I had an idea for youth only tournaments. Ones where the kids would not be lost among the adults. We ran 3 and they were very successful. Only charging $5.00 to compete and any profit going to the Boys Club.

 

Then one summer in 1983 I attended the Bando Summer Camp. Mr. Lewis got me the invitation as he was friends with the camp organizers. Most notably while there I learned a version of the Bamdo Short Stick form, probably one of the most valuable things I ever learned.

 

This captures the broad outlines of what I experienced, but there is far more detail during those times that I can relate here.

 

Then time progressed as it does, and I had to move for a new job. The time passed into my memory.

 

As I look back on that time, I am amazed that I did that. But I did.

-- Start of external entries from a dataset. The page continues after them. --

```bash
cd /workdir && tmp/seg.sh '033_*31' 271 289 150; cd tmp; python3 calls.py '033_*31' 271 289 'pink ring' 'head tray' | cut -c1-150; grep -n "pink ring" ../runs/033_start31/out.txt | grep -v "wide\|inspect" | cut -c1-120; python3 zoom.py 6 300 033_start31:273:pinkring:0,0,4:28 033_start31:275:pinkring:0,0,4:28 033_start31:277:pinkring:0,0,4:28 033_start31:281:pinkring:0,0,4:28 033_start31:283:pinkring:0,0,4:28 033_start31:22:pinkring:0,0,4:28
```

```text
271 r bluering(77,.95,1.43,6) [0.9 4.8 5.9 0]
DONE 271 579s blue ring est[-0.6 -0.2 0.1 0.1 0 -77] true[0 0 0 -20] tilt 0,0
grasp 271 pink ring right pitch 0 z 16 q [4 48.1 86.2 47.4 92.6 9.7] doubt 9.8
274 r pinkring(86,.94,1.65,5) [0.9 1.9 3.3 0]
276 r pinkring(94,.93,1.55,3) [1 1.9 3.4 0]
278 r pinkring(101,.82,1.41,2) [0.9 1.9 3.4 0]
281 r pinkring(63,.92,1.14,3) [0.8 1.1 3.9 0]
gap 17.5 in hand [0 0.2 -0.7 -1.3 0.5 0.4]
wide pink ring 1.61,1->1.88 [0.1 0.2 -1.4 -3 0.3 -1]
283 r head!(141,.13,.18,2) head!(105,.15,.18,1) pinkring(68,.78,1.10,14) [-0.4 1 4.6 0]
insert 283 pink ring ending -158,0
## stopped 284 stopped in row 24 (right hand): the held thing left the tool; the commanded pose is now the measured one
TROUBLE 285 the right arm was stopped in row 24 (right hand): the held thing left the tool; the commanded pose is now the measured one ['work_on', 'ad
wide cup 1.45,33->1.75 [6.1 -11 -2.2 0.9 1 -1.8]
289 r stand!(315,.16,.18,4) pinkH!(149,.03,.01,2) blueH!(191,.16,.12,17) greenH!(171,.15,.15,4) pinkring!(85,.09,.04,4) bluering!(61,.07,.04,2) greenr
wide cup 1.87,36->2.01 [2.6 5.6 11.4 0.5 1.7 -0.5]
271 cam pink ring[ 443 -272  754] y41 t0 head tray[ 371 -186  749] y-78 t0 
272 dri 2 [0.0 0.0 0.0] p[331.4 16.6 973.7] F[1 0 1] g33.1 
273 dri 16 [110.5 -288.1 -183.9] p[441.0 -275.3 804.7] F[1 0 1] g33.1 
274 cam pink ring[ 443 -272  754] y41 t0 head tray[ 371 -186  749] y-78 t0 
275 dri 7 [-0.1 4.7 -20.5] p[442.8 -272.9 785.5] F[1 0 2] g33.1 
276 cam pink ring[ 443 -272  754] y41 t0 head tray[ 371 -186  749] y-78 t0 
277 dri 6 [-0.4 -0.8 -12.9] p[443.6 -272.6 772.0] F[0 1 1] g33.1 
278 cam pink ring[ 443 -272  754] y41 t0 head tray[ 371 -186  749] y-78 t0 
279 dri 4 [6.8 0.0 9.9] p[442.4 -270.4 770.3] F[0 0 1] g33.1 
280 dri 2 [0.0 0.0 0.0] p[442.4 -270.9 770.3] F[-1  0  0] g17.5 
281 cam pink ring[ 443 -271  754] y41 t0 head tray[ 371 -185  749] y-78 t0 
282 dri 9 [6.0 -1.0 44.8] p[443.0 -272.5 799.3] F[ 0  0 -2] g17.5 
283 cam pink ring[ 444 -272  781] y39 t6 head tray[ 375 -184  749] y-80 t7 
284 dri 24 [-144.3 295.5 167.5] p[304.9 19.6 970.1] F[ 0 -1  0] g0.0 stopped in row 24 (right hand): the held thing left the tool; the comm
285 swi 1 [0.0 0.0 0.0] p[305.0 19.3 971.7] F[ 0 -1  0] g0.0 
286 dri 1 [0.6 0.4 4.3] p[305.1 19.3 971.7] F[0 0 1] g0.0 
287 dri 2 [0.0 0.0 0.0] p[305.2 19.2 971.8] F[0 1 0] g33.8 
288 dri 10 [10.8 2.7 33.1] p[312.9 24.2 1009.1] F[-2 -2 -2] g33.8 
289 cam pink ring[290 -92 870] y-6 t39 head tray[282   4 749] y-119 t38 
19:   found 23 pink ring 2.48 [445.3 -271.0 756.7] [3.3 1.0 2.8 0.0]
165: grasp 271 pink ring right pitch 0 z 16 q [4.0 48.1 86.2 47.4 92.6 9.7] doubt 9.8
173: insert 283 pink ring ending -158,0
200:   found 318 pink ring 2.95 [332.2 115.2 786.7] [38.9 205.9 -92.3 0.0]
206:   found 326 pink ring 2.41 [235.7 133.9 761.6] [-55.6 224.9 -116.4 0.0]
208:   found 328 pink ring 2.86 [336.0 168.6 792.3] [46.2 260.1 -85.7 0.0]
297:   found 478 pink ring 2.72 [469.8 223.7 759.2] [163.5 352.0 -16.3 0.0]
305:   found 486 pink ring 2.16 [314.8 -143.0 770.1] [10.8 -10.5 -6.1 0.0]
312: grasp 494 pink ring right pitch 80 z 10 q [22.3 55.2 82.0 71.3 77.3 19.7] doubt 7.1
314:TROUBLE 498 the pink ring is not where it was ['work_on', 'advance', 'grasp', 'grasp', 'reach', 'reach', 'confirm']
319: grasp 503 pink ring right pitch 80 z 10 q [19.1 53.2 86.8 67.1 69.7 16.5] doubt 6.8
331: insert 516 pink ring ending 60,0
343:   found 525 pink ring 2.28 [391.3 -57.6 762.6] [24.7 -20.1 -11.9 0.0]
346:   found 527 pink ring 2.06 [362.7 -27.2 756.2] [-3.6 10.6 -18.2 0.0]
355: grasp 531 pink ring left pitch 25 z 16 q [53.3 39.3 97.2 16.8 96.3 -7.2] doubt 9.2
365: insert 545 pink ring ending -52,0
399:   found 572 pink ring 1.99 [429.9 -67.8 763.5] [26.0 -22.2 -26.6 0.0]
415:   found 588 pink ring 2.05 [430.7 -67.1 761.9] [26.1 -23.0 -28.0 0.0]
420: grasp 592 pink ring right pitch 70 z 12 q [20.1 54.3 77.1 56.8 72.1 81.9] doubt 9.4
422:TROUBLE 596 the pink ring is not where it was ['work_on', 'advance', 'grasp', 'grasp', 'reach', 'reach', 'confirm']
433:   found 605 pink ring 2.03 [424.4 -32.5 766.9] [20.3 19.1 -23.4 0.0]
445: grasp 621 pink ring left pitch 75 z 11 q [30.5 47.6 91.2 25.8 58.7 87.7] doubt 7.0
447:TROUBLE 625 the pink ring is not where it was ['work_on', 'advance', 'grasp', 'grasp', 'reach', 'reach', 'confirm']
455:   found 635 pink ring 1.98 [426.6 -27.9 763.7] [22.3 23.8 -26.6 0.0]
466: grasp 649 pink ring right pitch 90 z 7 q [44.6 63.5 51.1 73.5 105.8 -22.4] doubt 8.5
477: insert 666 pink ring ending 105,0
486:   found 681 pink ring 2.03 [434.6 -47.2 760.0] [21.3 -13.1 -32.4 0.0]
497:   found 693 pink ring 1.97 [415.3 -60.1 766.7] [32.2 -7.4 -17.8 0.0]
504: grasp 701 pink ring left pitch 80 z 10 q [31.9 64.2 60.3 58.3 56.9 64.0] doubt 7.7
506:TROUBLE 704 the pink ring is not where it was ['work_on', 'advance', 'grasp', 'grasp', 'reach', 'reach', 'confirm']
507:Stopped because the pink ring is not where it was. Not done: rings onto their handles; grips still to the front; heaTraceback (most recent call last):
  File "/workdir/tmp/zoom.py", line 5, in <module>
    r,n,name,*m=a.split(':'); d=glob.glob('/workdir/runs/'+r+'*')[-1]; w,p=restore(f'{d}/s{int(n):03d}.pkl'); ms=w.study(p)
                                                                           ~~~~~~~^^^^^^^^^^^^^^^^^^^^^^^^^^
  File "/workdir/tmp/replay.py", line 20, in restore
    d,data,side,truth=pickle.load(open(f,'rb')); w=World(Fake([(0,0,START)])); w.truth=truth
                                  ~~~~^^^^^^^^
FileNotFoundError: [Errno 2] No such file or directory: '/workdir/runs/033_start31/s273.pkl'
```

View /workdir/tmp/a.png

I learned a great deal, for one thing I learned how little I knew.


Having those experiences if anything, made me more determined to learn more about my Isshinryu and make the training I would offer, even better for my students. I had to end my program in Scranton, but I intended to continue it in Derry.

2 comments:

Charles James said...

Nice article ...

Charles James said...

As an aside from the article, thought you might find the following of interest:

Isshin Shuchu [一心集中]

The characters/ideograms mean, “One Heart/Mind/Spirit Concentration.” The first character means, ‘one,” the second character means, “heart; mind; spirit,” the third character means, “gather; meet; congregate; swarm; flock,” the fourth character means, “in; inside; middle; mean; center.”